Schematic summary of the Integration Site Looping Assay (ISLA). Essential aspects of
this procedure are schematically shown here, whereas full details are provided in
Supplementary Figure 1 from [31]. The
structure of a full-length provirus and adjacent cellular sequences are shown at the top
of the figure. Long terminal repeated sequences (LTRs) flank the provirus, with LTRs
subdivided into U3, R, and U5 segments. These segment names derive from their origins in
viral genomic RNA; they are found to be: unique to the 3’ end of the human
immunodeficiency virus (HIV) genomic RNA (U3), repeated at each end of the HIV genomic
RNA (R), and unique to the 5’ end of the HIV genomic RNA (U5). Using 2
virus-specific primers from the env and nef genes,
linear amplification is carried out to increase the representation of these sequences in
the cellular DNA preparation (Step 1). Products extending from the nef
primer that reach the adjacent host sequences are much shorter (approximately 0.8kb vs
approximately 2.8 kb) and hence are much more efficiently generated. An aliquot of this
reaction is then used to extend DNA from random primer sequences containing the U5
region at the 5’ end (Step 2).

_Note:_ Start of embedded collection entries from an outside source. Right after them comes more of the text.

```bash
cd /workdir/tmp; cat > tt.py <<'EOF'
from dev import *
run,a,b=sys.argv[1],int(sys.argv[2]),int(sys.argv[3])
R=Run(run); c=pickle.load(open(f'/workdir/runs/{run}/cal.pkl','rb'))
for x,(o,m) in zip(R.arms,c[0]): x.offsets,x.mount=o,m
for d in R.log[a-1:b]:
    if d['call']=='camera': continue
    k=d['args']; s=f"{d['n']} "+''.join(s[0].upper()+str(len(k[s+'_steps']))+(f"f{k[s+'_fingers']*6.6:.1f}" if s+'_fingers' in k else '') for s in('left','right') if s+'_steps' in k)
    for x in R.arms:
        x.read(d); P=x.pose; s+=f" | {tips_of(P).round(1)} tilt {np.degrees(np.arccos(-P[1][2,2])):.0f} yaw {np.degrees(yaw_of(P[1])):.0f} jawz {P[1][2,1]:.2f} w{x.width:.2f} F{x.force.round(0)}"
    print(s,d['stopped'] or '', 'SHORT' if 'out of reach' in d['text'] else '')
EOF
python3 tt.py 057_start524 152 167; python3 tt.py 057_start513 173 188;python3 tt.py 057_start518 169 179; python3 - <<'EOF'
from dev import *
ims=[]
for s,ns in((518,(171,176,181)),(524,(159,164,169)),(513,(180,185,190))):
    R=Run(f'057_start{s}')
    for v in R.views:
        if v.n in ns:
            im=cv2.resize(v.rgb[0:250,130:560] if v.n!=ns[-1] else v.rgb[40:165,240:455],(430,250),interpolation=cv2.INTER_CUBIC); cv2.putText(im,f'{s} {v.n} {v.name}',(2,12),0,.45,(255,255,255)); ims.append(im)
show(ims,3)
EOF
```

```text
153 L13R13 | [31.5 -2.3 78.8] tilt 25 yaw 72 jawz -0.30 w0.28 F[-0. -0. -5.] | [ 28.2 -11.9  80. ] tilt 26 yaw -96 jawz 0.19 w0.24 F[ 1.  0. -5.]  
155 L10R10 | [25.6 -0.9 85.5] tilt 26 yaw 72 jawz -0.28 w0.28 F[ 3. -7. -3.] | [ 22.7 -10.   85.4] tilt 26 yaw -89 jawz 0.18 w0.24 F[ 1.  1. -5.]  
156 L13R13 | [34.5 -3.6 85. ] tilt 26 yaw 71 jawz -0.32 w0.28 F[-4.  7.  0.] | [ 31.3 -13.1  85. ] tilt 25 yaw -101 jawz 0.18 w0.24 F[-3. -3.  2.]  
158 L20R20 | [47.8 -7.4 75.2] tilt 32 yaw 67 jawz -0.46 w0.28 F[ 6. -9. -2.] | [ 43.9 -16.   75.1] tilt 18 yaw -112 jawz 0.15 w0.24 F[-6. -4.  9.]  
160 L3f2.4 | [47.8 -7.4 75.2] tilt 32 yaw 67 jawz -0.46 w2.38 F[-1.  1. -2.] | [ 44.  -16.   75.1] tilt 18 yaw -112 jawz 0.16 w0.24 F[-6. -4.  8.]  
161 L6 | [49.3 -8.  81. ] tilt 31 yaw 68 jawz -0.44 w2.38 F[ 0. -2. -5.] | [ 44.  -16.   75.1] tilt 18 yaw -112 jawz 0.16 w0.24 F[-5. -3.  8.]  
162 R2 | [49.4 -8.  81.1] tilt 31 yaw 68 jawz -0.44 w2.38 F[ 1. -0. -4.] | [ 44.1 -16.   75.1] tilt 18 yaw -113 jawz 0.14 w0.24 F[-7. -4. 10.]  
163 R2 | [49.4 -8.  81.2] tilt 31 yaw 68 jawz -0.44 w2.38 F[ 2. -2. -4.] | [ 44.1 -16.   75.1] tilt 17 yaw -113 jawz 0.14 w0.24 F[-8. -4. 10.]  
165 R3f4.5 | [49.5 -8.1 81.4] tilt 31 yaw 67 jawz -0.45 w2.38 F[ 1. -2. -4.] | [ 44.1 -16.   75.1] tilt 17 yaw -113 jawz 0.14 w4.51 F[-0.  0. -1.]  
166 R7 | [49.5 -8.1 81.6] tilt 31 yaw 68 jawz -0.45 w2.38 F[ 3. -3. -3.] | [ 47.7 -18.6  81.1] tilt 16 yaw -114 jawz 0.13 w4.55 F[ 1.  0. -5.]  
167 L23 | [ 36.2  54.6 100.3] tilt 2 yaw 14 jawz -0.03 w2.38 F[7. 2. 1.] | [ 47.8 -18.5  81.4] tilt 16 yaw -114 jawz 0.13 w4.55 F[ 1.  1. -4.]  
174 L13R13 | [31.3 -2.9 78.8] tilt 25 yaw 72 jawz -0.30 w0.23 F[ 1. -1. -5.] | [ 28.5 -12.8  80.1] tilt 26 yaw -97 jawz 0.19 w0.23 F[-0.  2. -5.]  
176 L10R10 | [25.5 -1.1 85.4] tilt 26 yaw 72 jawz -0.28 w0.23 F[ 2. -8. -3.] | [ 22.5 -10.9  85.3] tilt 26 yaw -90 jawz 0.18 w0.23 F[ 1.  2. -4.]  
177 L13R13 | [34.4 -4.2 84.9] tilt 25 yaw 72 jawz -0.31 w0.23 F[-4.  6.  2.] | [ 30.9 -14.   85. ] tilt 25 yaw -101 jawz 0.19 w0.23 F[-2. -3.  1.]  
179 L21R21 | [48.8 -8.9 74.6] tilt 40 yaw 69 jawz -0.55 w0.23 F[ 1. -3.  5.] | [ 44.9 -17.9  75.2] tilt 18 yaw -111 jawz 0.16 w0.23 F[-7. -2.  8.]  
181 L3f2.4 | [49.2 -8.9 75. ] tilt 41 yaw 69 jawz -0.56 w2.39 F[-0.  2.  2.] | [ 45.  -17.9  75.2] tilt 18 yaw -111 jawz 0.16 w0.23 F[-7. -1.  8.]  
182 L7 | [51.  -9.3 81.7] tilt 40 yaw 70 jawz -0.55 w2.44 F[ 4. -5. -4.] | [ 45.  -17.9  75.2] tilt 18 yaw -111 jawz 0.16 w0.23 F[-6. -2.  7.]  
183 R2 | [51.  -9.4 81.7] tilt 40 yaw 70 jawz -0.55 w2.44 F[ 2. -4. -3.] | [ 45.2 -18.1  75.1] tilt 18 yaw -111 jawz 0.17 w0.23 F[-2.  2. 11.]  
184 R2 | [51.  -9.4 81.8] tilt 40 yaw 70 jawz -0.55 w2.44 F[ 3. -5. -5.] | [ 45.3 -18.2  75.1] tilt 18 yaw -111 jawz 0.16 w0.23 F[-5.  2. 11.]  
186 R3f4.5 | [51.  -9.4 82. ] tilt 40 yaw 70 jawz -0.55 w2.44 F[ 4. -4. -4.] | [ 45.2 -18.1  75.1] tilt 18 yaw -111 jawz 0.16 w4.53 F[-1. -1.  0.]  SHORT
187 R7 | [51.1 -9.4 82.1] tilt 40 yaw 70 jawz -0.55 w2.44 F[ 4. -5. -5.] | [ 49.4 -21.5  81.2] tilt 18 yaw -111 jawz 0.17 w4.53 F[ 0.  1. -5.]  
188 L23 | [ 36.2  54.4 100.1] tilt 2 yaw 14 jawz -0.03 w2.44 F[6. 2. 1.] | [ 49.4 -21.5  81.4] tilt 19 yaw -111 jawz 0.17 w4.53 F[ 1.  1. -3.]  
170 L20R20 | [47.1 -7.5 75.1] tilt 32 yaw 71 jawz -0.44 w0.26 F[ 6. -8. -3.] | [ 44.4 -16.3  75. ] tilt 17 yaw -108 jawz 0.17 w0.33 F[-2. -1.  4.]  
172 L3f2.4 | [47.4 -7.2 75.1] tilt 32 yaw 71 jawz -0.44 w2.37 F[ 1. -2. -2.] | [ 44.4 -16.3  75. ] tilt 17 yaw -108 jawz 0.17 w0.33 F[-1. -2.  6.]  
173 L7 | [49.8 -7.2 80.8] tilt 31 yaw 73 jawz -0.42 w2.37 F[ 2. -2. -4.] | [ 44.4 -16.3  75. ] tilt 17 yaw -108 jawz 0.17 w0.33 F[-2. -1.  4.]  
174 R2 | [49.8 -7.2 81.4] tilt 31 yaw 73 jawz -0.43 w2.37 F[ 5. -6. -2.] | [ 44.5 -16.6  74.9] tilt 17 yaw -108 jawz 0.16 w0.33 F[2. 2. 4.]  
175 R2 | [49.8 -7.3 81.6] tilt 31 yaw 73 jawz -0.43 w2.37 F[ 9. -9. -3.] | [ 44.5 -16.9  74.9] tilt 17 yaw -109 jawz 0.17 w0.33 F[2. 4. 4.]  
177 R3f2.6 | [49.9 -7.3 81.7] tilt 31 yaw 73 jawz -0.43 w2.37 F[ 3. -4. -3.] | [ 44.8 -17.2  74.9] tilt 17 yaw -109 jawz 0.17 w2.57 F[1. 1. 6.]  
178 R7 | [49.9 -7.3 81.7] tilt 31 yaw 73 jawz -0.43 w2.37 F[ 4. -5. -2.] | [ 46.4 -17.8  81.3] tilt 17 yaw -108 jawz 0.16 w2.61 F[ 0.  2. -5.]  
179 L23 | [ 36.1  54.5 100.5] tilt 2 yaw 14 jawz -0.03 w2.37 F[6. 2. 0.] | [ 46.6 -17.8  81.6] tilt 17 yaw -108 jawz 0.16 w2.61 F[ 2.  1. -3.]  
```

This product is then denatured and reannealed to
form a loop with the U5 region of the provirus hybridizing to its complement derived
from extension products generated with random primers (Step 3). Such products are then
selectively polymerase chain reaction (PCR)–amplified using R region primers and
then sequenced to determine the host genome sequences immediately adjacent to the
3’ end of the provirus (ie, the integration site, Step 4). To link the
integration site to a specific proviral genome, the sequence obtained needs to extend
into the gp120 protein coding sequence of the viral env gene, the
region of highest level of viral genetic variation. Hence, in step 5, integration site
(IS)–specific primers are generated to provide the specificity to amplify the
longer, less efficiently produced env IS products.